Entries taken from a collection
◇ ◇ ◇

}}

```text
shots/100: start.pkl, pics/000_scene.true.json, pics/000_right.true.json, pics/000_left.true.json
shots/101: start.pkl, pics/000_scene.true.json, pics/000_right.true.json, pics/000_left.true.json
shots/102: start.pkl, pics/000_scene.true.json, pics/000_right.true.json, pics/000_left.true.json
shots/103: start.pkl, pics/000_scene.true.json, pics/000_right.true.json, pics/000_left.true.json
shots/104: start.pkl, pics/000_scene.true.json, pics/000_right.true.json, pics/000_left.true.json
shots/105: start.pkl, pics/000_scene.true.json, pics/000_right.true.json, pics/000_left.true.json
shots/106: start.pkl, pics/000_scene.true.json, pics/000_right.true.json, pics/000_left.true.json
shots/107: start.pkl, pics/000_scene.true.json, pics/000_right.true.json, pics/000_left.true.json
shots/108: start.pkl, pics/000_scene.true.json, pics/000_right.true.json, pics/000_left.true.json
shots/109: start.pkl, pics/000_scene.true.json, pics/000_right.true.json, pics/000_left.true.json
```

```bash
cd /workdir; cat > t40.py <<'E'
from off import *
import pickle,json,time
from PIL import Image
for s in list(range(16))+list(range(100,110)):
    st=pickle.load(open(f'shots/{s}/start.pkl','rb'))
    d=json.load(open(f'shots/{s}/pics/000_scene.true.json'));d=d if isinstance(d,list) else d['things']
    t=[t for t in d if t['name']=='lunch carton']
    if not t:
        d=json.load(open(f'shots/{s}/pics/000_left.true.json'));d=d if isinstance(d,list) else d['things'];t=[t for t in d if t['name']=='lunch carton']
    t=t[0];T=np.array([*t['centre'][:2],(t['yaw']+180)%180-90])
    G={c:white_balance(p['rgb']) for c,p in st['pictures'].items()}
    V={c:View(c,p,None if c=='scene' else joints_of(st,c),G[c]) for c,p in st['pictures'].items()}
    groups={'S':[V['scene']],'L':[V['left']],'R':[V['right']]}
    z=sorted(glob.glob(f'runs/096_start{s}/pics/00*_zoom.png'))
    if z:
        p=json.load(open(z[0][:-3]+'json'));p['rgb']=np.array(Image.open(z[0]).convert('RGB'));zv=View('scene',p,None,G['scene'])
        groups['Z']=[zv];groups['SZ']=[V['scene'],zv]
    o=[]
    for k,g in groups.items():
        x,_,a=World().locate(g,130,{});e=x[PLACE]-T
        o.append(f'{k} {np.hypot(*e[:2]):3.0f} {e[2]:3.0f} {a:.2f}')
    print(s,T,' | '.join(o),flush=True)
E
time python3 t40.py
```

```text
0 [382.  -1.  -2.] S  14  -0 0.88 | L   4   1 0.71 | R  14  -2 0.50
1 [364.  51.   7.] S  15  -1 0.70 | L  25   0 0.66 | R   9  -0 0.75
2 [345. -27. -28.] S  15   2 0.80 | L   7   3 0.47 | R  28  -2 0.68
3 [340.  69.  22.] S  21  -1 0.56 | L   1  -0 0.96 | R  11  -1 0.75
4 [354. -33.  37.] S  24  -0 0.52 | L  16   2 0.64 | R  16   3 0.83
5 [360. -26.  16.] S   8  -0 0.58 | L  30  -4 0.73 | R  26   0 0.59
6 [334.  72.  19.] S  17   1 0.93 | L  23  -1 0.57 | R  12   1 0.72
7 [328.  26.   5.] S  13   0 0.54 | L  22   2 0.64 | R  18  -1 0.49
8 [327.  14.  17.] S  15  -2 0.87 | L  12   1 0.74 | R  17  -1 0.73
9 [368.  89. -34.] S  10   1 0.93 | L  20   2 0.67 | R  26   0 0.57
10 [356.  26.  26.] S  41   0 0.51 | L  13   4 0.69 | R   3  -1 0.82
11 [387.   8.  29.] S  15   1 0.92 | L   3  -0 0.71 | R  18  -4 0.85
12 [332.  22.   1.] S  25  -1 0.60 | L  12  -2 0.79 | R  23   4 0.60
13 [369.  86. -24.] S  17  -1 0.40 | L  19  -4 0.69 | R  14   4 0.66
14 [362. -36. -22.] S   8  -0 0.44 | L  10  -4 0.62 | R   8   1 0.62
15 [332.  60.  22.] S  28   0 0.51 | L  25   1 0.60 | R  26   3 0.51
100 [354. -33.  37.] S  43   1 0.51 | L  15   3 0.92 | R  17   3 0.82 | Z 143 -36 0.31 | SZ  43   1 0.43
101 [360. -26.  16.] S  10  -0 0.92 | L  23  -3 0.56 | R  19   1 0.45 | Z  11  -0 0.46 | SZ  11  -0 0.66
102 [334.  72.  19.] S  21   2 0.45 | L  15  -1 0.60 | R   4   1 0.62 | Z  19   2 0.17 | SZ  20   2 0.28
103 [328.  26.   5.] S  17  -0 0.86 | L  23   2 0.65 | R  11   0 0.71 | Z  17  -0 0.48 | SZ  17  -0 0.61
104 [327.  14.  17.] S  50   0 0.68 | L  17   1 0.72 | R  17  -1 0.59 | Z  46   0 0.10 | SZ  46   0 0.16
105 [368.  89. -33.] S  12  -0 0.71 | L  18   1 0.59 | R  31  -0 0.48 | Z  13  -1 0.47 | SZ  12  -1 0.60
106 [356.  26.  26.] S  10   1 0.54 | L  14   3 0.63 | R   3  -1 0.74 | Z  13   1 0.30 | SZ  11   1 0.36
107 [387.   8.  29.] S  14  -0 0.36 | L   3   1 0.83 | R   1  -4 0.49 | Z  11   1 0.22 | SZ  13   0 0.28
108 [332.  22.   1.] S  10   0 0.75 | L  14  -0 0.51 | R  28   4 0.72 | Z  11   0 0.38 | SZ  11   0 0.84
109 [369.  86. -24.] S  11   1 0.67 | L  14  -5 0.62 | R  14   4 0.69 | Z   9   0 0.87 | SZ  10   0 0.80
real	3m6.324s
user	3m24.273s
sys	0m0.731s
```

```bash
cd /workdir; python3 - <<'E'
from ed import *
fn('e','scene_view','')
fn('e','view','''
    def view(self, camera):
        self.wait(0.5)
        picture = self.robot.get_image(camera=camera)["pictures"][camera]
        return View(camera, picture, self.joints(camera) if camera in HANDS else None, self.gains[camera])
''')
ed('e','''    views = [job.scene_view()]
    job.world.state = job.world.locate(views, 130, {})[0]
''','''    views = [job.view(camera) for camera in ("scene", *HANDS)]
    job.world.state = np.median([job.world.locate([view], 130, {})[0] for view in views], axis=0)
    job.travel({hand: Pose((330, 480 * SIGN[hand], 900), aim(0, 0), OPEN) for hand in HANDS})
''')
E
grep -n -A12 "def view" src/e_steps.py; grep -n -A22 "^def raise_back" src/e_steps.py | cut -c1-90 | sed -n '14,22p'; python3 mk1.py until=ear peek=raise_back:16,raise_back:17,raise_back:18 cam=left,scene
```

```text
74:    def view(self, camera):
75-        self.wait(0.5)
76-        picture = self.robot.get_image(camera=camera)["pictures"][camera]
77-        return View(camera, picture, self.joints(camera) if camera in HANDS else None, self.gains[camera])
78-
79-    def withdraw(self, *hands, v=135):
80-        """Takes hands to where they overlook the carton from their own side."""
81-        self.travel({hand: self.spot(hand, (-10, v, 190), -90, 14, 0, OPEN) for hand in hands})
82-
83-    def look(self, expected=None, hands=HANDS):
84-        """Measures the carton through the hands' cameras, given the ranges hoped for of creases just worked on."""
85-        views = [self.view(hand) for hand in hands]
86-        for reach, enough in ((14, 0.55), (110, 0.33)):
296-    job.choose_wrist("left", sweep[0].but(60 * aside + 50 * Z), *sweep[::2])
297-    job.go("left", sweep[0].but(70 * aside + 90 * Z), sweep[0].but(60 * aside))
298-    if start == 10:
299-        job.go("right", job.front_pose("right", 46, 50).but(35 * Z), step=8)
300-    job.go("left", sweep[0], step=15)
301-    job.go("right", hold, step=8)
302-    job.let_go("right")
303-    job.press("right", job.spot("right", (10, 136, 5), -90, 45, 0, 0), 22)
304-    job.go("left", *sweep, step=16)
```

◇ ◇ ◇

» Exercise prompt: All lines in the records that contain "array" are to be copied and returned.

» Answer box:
    t=t[0];T=np.array([*t['centre'][:2],(t['yaw']+180)%180-90])
        p=json.load(open(z[0][:-3]+'json'));p['rgb']=np.array(Image.open(z[0]).convert('RGB'));zv=View('scene',p,None,G['scene'])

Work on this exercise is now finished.